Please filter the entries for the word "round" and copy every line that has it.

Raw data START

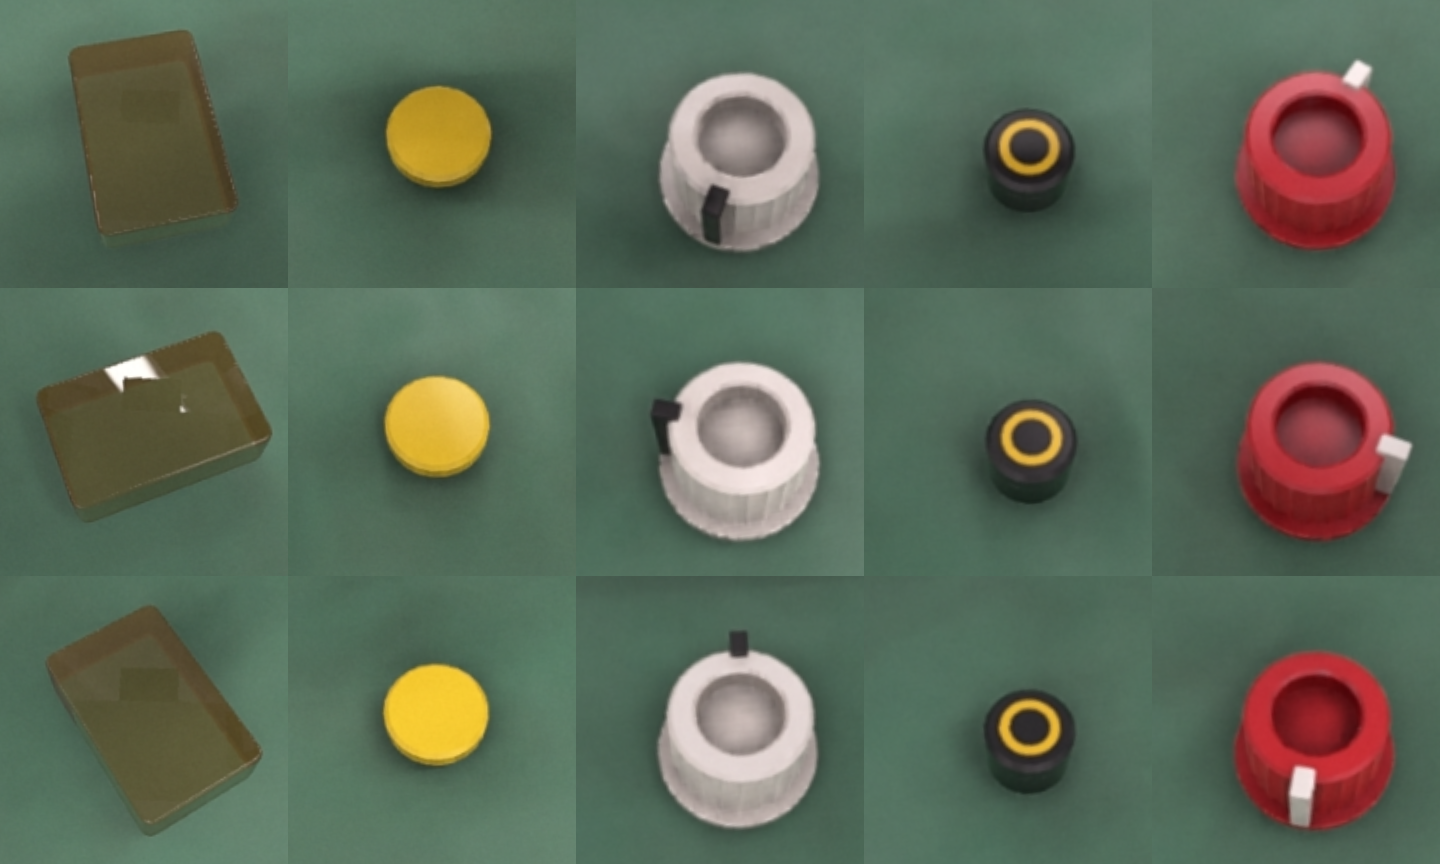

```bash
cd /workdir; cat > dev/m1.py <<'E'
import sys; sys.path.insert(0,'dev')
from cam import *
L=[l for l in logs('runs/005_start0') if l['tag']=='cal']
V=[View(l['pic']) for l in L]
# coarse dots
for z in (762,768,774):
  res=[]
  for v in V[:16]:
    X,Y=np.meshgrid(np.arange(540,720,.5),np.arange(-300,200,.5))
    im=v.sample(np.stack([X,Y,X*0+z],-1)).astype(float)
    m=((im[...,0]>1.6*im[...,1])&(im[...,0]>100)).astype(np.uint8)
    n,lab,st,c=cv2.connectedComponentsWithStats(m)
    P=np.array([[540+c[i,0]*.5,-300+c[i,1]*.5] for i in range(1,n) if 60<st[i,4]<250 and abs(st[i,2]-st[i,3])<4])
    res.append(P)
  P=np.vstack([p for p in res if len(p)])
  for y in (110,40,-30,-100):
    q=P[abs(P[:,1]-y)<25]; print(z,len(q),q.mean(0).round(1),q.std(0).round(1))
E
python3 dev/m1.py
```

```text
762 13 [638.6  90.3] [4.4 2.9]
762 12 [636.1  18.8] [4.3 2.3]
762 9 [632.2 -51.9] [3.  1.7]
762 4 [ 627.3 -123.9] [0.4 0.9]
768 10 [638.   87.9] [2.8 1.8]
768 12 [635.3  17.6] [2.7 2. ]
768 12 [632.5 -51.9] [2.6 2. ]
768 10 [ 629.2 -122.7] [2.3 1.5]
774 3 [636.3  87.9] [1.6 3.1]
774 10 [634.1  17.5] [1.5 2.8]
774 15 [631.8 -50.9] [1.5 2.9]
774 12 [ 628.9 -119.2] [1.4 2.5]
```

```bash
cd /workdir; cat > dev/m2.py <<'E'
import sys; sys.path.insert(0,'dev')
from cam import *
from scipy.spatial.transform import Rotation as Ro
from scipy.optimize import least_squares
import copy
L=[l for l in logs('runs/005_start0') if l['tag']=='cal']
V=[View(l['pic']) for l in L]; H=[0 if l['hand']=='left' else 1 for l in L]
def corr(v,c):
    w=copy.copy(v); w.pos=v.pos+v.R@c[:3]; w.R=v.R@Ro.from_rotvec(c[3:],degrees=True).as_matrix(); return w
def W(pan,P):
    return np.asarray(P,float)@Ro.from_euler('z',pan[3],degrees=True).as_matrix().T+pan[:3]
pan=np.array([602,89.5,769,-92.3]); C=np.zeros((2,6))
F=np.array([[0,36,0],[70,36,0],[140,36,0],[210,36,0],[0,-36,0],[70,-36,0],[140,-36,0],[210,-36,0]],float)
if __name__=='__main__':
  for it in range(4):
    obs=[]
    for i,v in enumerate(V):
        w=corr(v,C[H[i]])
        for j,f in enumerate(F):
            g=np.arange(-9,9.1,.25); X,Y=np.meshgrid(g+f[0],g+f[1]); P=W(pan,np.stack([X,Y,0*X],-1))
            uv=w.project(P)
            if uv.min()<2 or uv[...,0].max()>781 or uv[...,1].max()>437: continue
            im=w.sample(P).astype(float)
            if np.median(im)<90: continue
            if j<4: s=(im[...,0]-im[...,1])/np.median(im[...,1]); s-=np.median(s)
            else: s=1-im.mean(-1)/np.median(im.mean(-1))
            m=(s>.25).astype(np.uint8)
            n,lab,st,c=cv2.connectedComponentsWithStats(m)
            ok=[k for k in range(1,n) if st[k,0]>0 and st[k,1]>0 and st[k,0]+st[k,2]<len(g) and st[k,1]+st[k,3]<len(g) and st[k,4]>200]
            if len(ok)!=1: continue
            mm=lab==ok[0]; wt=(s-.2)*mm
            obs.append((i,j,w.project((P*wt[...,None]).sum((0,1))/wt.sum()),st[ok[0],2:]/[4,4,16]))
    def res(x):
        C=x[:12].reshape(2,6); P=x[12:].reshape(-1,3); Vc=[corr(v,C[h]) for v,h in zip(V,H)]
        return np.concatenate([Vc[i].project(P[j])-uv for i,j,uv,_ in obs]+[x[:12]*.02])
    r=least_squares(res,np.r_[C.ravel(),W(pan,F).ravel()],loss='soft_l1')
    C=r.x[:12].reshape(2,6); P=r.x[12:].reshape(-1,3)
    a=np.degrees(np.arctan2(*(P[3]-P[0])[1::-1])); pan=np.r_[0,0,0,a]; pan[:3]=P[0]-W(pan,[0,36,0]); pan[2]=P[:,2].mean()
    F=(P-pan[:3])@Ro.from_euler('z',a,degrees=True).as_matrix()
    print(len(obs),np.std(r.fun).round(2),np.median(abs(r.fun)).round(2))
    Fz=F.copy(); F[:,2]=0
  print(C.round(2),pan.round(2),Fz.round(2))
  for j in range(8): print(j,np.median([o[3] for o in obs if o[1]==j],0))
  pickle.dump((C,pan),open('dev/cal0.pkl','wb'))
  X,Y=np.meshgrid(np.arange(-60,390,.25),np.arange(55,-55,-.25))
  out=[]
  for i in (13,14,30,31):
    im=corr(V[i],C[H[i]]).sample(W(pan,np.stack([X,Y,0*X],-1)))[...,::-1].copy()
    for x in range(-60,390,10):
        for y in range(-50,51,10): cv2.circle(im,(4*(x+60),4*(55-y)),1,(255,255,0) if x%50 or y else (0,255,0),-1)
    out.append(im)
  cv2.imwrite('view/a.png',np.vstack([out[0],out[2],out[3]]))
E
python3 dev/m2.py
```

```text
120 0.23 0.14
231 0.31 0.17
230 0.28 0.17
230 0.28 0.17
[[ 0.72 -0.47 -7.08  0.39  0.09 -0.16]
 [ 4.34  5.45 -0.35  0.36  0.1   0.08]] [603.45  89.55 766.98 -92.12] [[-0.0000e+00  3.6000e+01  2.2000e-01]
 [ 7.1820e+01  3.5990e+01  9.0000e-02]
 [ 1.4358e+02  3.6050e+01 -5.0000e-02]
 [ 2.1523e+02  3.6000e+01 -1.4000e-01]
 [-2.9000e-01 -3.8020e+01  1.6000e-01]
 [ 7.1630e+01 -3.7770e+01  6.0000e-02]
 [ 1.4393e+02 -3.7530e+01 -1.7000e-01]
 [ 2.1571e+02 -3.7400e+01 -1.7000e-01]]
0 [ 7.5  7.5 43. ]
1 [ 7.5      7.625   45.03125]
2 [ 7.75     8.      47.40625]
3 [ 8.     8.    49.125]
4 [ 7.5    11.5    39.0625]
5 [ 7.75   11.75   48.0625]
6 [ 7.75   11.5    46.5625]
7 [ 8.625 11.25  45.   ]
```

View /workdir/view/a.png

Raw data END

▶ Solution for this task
    q=P[abs(P[:,1]-y)<25]; print(z,len(q),q.mean(0).round(1),q.std(0).round(1))
    print(len(obs),np.std(r.fun).round(2),np.median(abs(r.fun)).round(2))
  print(C.round(2),pan.round(2),Fz.round(2))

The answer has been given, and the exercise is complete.